Direktur PoliticaWave, Yose Rizal, mengatakan, pertarungan bakalan makin seru. “Di koalisi Jokowi ada PKB yang kampanye media sosialnya sudah berjalan dengan baik sejak pemilu legislatif. Di koalisi Prabowo ada PKS yang memiliki ratusan ribu cyber army. Bisa dipastikan perang di media sosial semakin panas,” kata Yose.

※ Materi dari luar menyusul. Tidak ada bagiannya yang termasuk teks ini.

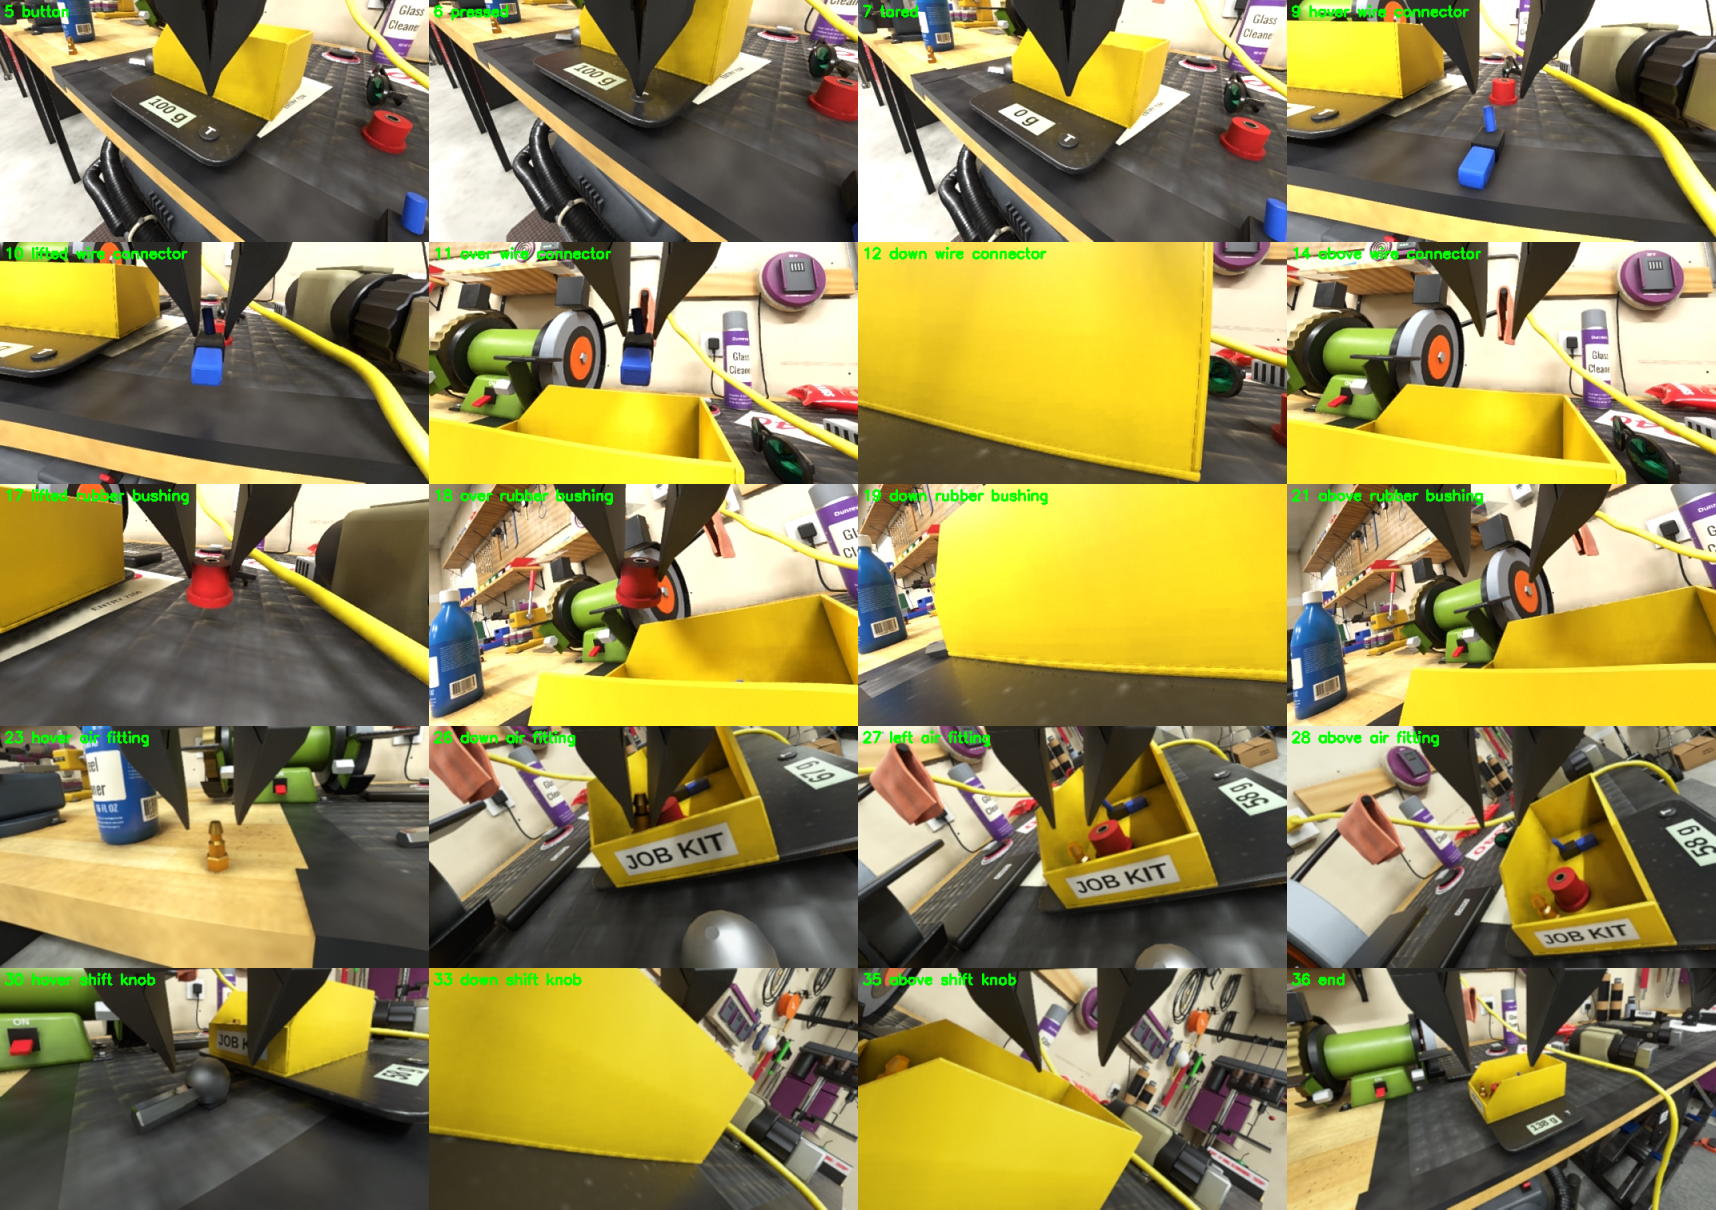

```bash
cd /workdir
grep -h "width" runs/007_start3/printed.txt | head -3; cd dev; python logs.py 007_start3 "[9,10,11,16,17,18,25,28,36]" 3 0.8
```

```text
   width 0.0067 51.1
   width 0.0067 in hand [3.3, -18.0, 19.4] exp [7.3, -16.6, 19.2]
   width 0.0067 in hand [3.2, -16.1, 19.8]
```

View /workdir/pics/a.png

Dari hasil monitoring, ternyata ada perbedaan strategi. Kampanye media sosial Prabowo bertumpu pada akun para jenderal perang yang terafiliasi dengan partai, seperti @Gerindra, @FansGerindra, @Gerindradpddki, @Gerindra_Sulsel, @GarudaPrabowo, @Vote_Prabowo.
Untuk kubu Jokowi, tampak tidak terlalu terlihat didukung akun-akun yang berafiliasi dengan partai. Jokowi lebih didukung akun-akun dari relawan. Diantaranya @Jokowi4Me, @PDI_Perjuangan, @InfoJKW4P, @Jokowi_Ina, @Bara_Jokowi, @Relawan_Jokowi.

Menurut Yose, ada kelebihan dan kekurangan dari kedua cara di atas. Tim Prabowo tampak menyadari pentingnya kampanye di media sosial dengan mengerahkan akun-akun yang ada dalam jaringan dan jelas ada semacam prosedur dalam bergerak maupun merespons isu.

“Kampanye media sosial Prabowo lebih rapi. Ada keseragaman dalam menjelaskan dan menjawab berbagai isu yang berkembang,” kata Yose. Pasukan media sosial Prabowo cenderung tidak emosional dalam merespon berbagai serangan yang terjadi.

“Kekurangannya karena akun-akun ini berasal dari jaringan sosial yang sama, memiilki keterbatasan dalam menjangkau netizen secara luas,” kata Yose.

Hal yang sebaliknya terjadi pada kubu Jokowi. Karena bertumpu pada jaringan relawan, kampanye Jokowi kurang seragam. “Ada berbagai respon yang berbeda terhadap berbagai isu. Tidak semua gugus relawan memiliki pemahaman isu yang sama,” kata Yose.

Dampak negatif lain, letupan emosi sering terlihat dalam merespon berbagai serangan. “Kelebihannya karena komunikasi terjadi dalam banyak gugus relawan, jumlah dan jangkauan percakapan tentang Jokowi menjadi luas,” kata Yose.

Percakapan mengenai Jokowi – JK pada Senin lalu mencapa 74.355 percakapan dan Prabowo –Hatta Rajasa sebesar 16.168 percakapan. Jumlah netizen yang membicarakan Jokowi – JK mencapai 26.944 sementara Prabowo – Hatta sebanyak 5.529 netizen.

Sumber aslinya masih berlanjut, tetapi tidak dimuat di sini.